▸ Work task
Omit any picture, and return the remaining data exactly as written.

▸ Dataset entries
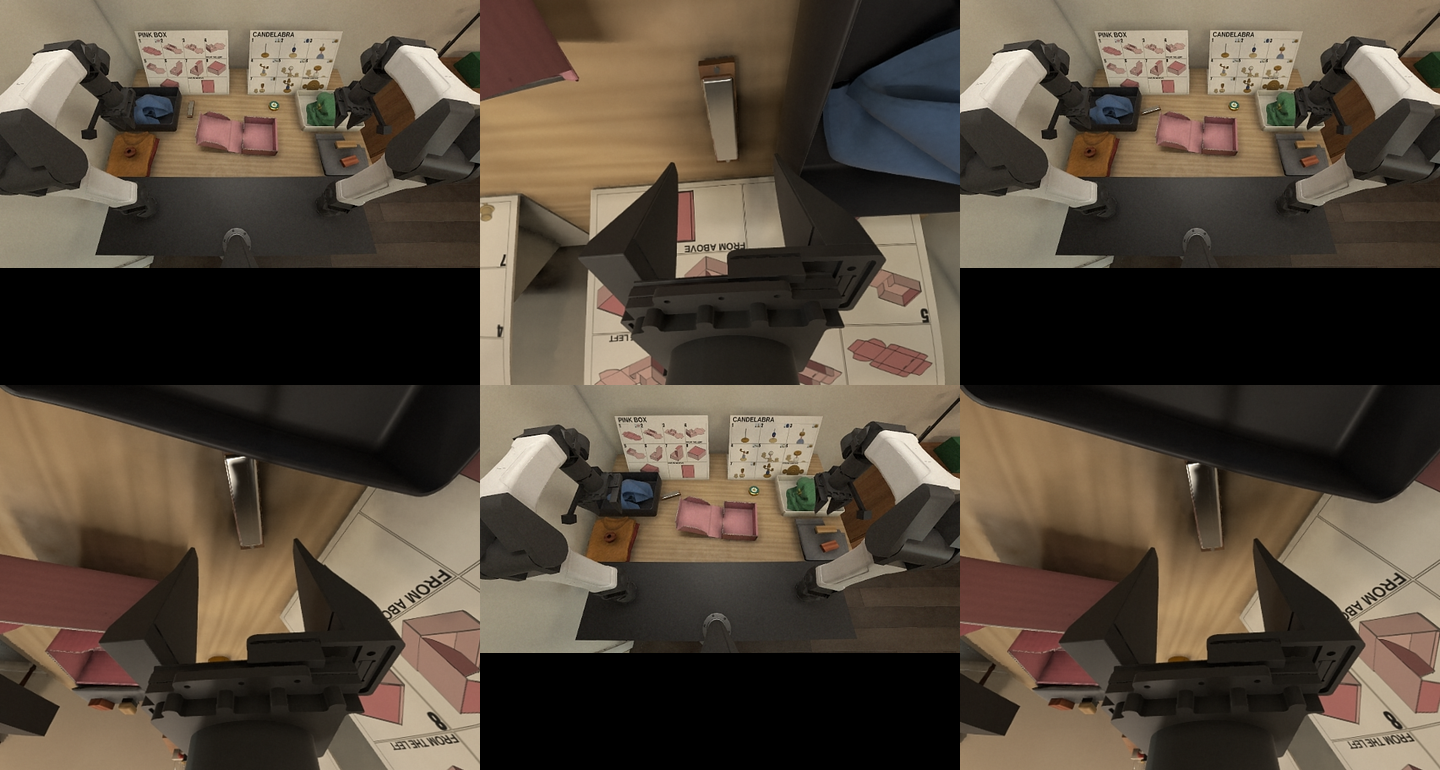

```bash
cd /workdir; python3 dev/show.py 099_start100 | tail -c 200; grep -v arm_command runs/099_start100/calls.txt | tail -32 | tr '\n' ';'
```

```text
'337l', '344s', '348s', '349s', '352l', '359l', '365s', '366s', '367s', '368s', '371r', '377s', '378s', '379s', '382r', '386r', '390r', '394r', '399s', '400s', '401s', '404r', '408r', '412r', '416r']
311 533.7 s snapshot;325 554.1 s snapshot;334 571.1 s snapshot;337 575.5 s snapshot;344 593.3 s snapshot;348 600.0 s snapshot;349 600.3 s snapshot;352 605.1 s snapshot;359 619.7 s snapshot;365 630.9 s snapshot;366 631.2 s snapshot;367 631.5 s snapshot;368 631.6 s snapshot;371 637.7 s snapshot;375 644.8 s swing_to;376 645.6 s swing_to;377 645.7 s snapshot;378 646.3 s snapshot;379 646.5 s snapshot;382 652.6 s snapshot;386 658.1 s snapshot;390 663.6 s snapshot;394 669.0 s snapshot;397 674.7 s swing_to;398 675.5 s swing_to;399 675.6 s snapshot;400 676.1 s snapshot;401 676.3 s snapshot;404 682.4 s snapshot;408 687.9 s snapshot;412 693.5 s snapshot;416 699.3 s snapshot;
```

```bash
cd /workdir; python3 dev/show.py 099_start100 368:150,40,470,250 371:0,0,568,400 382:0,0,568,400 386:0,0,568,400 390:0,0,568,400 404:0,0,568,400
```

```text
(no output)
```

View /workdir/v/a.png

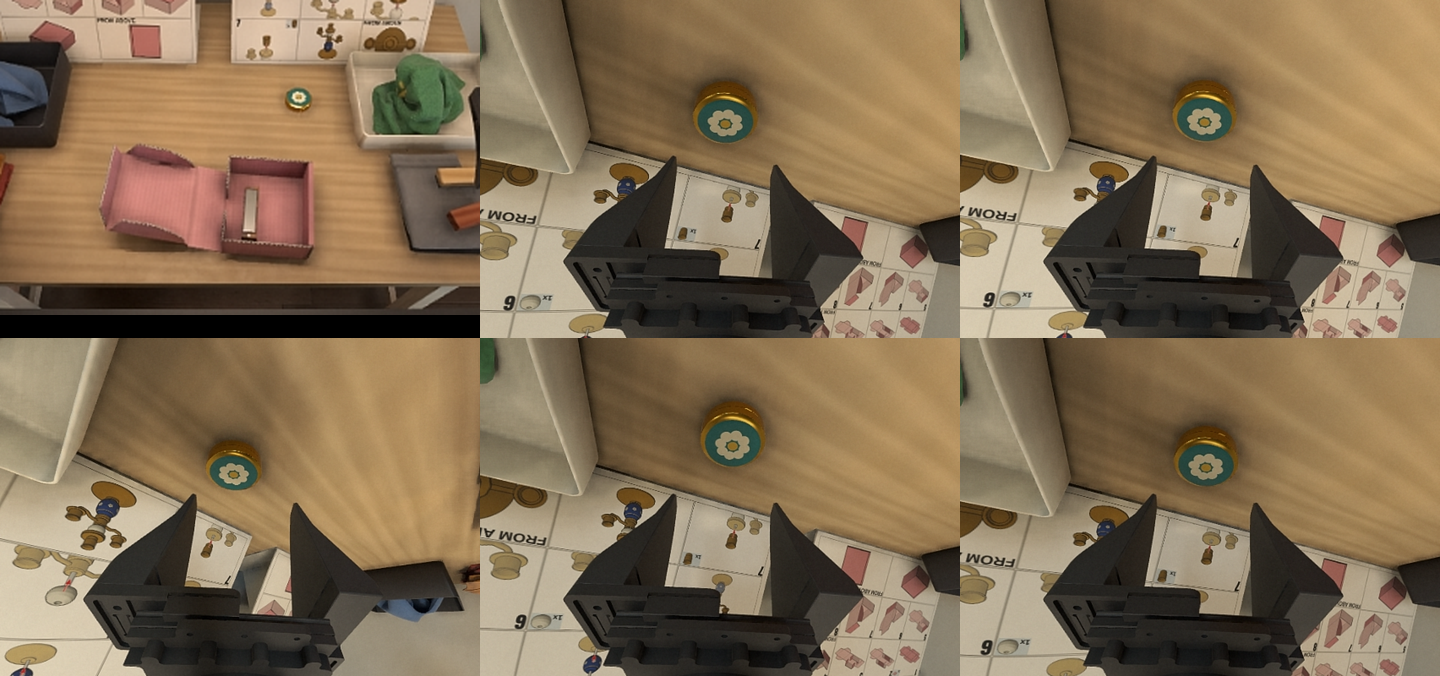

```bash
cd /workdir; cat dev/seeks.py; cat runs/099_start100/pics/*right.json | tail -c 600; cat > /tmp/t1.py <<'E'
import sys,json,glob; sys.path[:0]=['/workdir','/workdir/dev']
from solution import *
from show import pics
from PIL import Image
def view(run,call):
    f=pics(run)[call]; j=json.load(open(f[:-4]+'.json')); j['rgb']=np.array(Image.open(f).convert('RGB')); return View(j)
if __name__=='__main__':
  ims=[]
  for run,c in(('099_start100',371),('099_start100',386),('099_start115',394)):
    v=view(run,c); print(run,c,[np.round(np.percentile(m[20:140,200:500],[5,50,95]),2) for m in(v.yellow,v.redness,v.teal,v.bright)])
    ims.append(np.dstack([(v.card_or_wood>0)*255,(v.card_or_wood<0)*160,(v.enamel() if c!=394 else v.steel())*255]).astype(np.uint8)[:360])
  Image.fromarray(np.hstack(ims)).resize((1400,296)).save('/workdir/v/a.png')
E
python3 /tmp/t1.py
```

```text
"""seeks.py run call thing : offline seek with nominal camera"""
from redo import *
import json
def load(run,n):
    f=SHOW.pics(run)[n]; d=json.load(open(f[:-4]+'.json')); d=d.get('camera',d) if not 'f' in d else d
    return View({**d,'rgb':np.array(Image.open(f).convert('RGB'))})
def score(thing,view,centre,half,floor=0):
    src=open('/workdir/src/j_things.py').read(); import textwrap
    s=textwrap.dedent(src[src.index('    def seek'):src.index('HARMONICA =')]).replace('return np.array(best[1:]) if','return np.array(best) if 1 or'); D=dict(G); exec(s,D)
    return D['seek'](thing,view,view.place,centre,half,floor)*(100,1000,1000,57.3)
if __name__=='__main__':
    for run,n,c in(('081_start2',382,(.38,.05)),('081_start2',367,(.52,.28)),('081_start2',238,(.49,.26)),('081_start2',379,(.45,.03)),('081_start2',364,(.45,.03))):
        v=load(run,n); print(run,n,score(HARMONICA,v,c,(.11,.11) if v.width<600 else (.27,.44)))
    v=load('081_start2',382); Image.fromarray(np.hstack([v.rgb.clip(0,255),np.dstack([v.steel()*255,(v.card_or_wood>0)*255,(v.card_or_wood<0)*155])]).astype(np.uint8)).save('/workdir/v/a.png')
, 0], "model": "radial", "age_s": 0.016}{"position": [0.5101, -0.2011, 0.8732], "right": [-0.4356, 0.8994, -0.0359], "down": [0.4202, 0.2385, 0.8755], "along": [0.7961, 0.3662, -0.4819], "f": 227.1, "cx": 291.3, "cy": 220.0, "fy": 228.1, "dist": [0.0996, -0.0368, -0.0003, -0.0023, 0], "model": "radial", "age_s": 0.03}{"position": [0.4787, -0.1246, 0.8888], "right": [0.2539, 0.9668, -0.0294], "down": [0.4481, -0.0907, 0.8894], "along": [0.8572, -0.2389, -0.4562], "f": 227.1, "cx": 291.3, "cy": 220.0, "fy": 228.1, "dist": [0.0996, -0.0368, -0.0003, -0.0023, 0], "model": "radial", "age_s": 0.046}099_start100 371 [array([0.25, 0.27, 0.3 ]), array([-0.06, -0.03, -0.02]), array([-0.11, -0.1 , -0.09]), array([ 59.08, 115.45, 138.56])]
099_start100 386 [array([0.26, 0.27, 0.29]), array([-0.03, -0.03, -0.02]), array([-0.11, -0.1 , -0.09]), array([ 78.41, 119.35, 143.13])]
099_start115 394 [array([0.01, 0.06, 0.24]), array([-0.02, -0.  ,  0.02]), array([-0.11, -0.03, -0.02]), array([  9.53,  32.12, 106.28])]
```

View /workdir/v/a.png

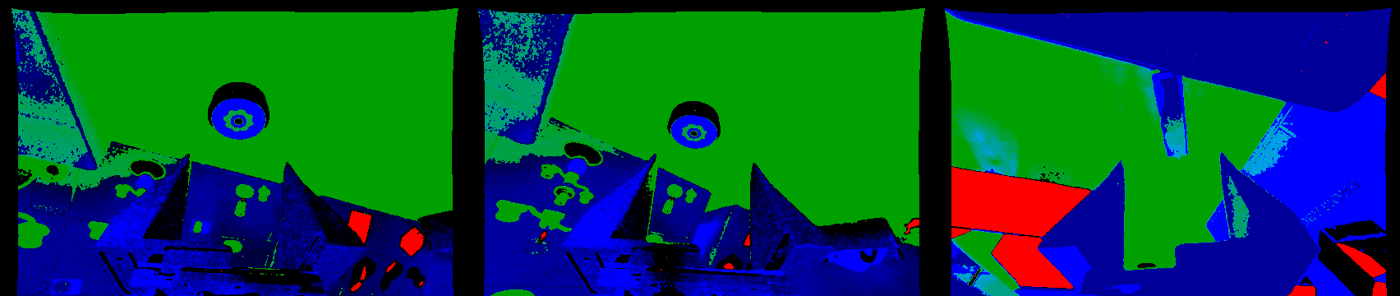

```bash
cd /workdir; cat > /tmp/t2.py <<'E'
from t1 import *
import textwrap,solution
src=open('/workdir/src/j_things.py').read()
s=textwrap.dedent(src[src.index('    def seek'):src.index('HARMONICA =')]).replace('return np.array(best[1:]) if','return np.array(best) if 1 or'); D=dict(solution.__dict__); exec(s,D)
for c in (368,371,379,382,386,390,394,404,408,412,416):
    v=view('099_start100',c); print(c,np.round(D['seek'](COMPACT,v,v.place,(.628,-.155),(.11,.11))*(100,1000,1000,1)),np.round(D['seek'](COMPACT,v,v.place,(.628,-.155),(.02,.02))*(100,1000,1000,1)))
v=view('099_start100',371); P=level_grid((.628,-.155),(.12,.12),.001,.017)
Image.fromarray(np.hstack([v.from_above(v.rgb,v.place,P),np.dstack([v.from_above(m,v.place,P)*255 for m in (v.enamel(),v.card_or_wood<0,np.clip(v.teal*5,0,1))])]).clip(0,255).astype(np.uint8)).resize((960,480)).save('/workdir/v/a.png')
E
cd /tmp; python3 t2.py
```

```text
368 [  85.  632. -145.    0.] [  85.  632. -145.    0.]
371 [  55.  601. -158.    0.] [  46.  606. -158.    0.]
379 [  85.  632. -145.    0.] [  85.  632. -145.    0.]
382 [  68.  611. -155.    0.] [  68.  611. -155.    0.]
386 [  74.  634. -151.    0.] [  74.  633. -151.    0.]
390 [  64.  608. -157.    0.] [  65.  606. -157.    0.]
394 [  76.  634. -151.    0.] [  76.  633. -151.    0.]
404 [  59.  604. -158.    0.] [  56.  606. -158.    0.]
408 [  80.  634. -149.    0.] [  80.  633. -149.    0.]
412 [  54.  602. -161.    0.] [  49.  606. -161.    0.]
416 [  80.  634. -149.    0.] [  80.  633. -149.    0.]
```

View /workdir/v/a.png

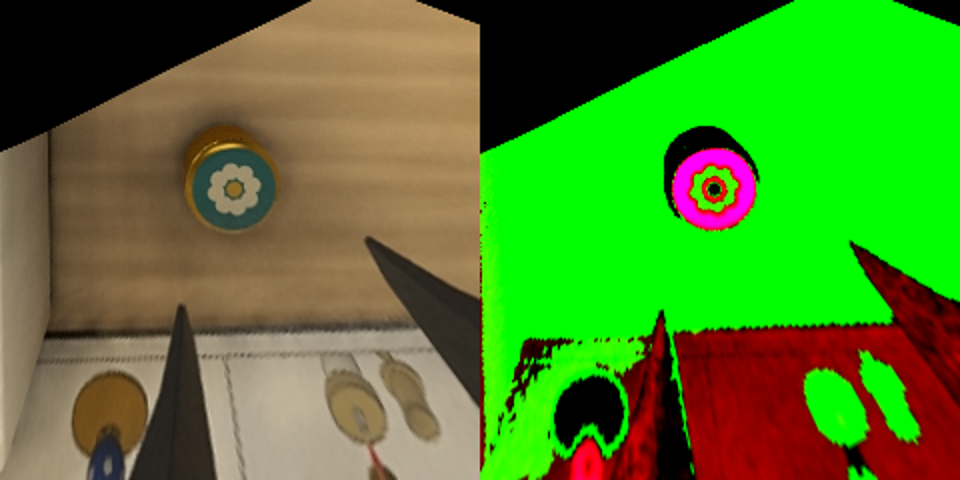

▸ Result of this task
```bash
cd /workdir; python3 dev/show.py 099_start100 | tail -c 200; grep -v arm_command runs/099_start100/calls.txt | tail -32 | tr '\n' ';'
```

```text
'337l', '344s', '348s', '349s', '352l', '359l', '365s', '366s', '367s', '368s', '371r', '377s', '378s', '379s', '382r', '386r', '390r', '394r', '399s', '400s', '401s', '404r', '408r', '412r', '416r']
311 533.7 s snapshot;325 554.1 s snapshot;334 571.1 s snapshot;337 575.5 s snapshot;344 593.3 s snapshot;348 600.0 s snapshot;349 600.3 s snapshot;352 605.1 s snapshot;359 619.7 s snapshot;365 630.9 s snapshot;366 631.2 s snapshot;367 631.5 s snapshot;368 631.6 s snapshot;371 637.7 s snapshot;375 644.8 s swing_to;376 645.6 s swing_to;377 645.7 s snapshot;378 646.3 s snapshot;379 646.5 s snapshot;382 652.6 s snapshot;386 658.1 s snapshot;390 663.6 s snapshot;394 669.0 s snapshot;397 674.7 s swing_to;398 675.5 s swing_to;399 675.6 s snapshot;400 676.1 s snapshot;401 676.3 s snapshot;404 682.4 s snapshot;408 687.9 s snapshot;412 693.5 s snapshot;416 699.3 s snapshot;
```

```bash
cd /workdir; python3 dev/show.py 099_start100 368:150,40,470,250 371:0,0,568,400 382:0,0,568,400 386:0,0,568,400 390:0,0,568,400 404:0,0,568,400
```

```text
(no output)
```

View /workdir/v/a.png


```bash
cd /workdir; cat dev/seeks.py; cat runs/099_start100/pics/*right.json | tail -c 600; cat > /tmp/t1.py <<'E'
import sys,json,glob; sys.path[:0]=['/workdir','/workdir/dev']
from solution import *
from show import pics
from PIL import Image
def view(run,call):
    f=pics(run)[call]; j=json.load(open(f[:-4]+'.json')); j['rgb']=np.array(Image.open(f).convert('RGB')); return View(j)
if __name__=='__main__':
  ims=[]
  for run,c in(('099_start100',371),('099_start100',386),('099_start115',394)):
    v=view(run,c); print(run,c,[np.round(np.percentile(m[20:140,200:500],[5,50,95]),2) for m in(v.yellow,v.redness,v.teal,v.bright)])
    ims.append(np.dstack([(v.card_or_wood>0)*255,(v.card_or_wood<0)*160,(v.enamel() if c!=394 else v.steel())*255]).astype(np.uint8)[:360])
  Image.fromarray(np.hstack(ims)).resize((1400,296)).save('/workdir/v/a.png')
E
python3 /tmp/t1.py
```

```text
"""seeks.py run call thing : offline seek with nominal camera"""
from redo import *
import json
def load(run,n):
    f=SHOW.pics(run)[n]; d=json.load(open(f[:-4]+'.json')); d=d.get('camera',d) if not 'f' in d else d
    return View({**d,'rgb':np.array(Image.open(f).convert('RGB'))})
def score(thing,view,centre,half,floor=0):
    src=open('/workdir/src/j_things.py').read(); import textwrap
    s=textwrap.dedent(src[src.index('    def seek'):src.index('HARMONICA =')]).replace('return np.array(best[1:]) if','return np.array(best) if 1 or'); D=dict(G); exec(s,D)
    return D['seek'](thing,view,view.place,centre,half,floor)*(100,1000,1000,57.3)
if __name__=='__main__':
    for run,n,c in(('081_start2',382,(.38,.05)),('081_start2',367,(.52,.28)),('081_start2',238,(.49,.26)),('081_start2',379,(.45,.03)),('081_start2',364,(.45,.03))):
        v=load(run,n); print(run,n,score(HARMONICA,v,c,(.11,.11) if v.width<600 else (.27,.44)))
    v=load('081_start2',382); Image.fromarray(np.hstack([v.rgb.clip(0,255),np.dstack([v.steel()*255,(v.card_or_wood>0)*255,(v.card_or_wood<0)*155])]).astype(np.uint8)).save('/workdir/v/a.png')
, 0], "model": "radial", "age_s": 0.016}{"position": [0.5101, -0.2011, 0.8732], "right": [-0.4356, 0.8994, -0.0359], "down": [0.4202, 0.2385, 0.8755], "along": [0.7961, 0.3662, -0.4819], "f": 227.1, "cx": 291.3, "cy": 220.0, "fy": 228.1, "dist": [0.0996, -0.0368, -0.0003, -0.0023, 0], "model": "radial", "age_s": 0.03}{"position": [0.4787, -0.1246, 0.8888], "right": [0.2539, 0.9668, -0.0294], "down": [0.4481, -0.0907, 0.8894], "along": [0.8572, -0.2389, -0.4562], "f": 227.1, "cx": 291.3, "cy": 220.0, "fy": 228.1, "dist": [0.0996, -0.0368, -0.0003, -0.0023, 0], "model": "radial", "age_s": 0.046}099_start100 371 [array([0.25, 0.27, 0.3 ]), array([-0.06, -0.03, -0.02]), array([-0.11, -0.1 , -0.09]), array([ 59.08, 115.45, 138.56])]
099_start100 386 [array([0.26, 0.27, 0.29]), array([-0.03, -0.03, -0.02]), array([-0.11, -0.1 , -0.09]), array([ 78.41, 119.35, 143.13])]
099_start115 394 [array([0.01, 0.06, 0.24]), array([-0.02, -0.  ,  0.02]), array([-0.11, -0.03, -0.02]), array([  9.53,  32.12, 106.28])]
```

View /workdir/v/a.png


```bash
cd /workdir; cat > /tmp/t2.py <<'E'
from t1 import *
import textwrap,solution
src=open('/workdir/src/j_things.py').read()
s=textwrap.dedent(src[src.index('    def seek'):src.index('HARMONICA =')]).replace('return np.array(best[1:]) if','return np.array(best) if 1 or'); D=dict(solution.__dict__); exec(s,D)
for c in (368,371,379,382,386,390,394,404,408,412,416):
    v=view('099_start100',c); print(c,np.round(D['seek'](COMPACT,v,v.place,(.628,-.155),(.11,.11))*(100,1000,1000,1)),np.round(D['seek'](COMPACT,v,v.place,(.628,-.155),(.02,.02))*(100,1000,1000,1)))
v=view('099_start100',371); P=level_grid((.628,-.155),(.12,.12),.001,.017)
Image.fromarray(np.hstack([v.from_above(v.rgb,v.place,P),np.dstack([v.from_above(m,v.place,P)*255 for m in (v.enamel(),v.card_or_wood<0,np.clip(v.teal*5,0,1))])]).clip(0,255).astype(np.uint8)).resize((960,480)).save('/workdir/v/a.png')
E
cd /tmp; python3 t2.py
```

```text
368 [  85.  632. -145.    0.] [  85.  632. -145.    0.]
371 [  55.  601. -158.    0.] [  46.  606. -158.    0.]
379 [  85.  632. -145.    0.] [  85.  632. -145.    0.]
382 [  68.  611. -155.    0.] [  68.  611. -155.    0.]
386 [  74.  634. -151.    0.] [  74.  633. -151.    0.]
390 [  64.  608. -157.    0.] [  65.  606. -157.    0.]
394 [  76.  634. -151.    0.] [  76.  633. -151.    0.]
404 [  59.  604. -158.    0.] [  56.  606. -158.    0.]
408 [  80.  634. -149.    0.] [  80.  633. -149.    0.]
412 [  54.  602. -161.    0.] [  49.  606. -161.    0.]
416 [  80.  634. -149.    0.] [  80.  633. -149.    0.]
```

View /workdir/v/a.png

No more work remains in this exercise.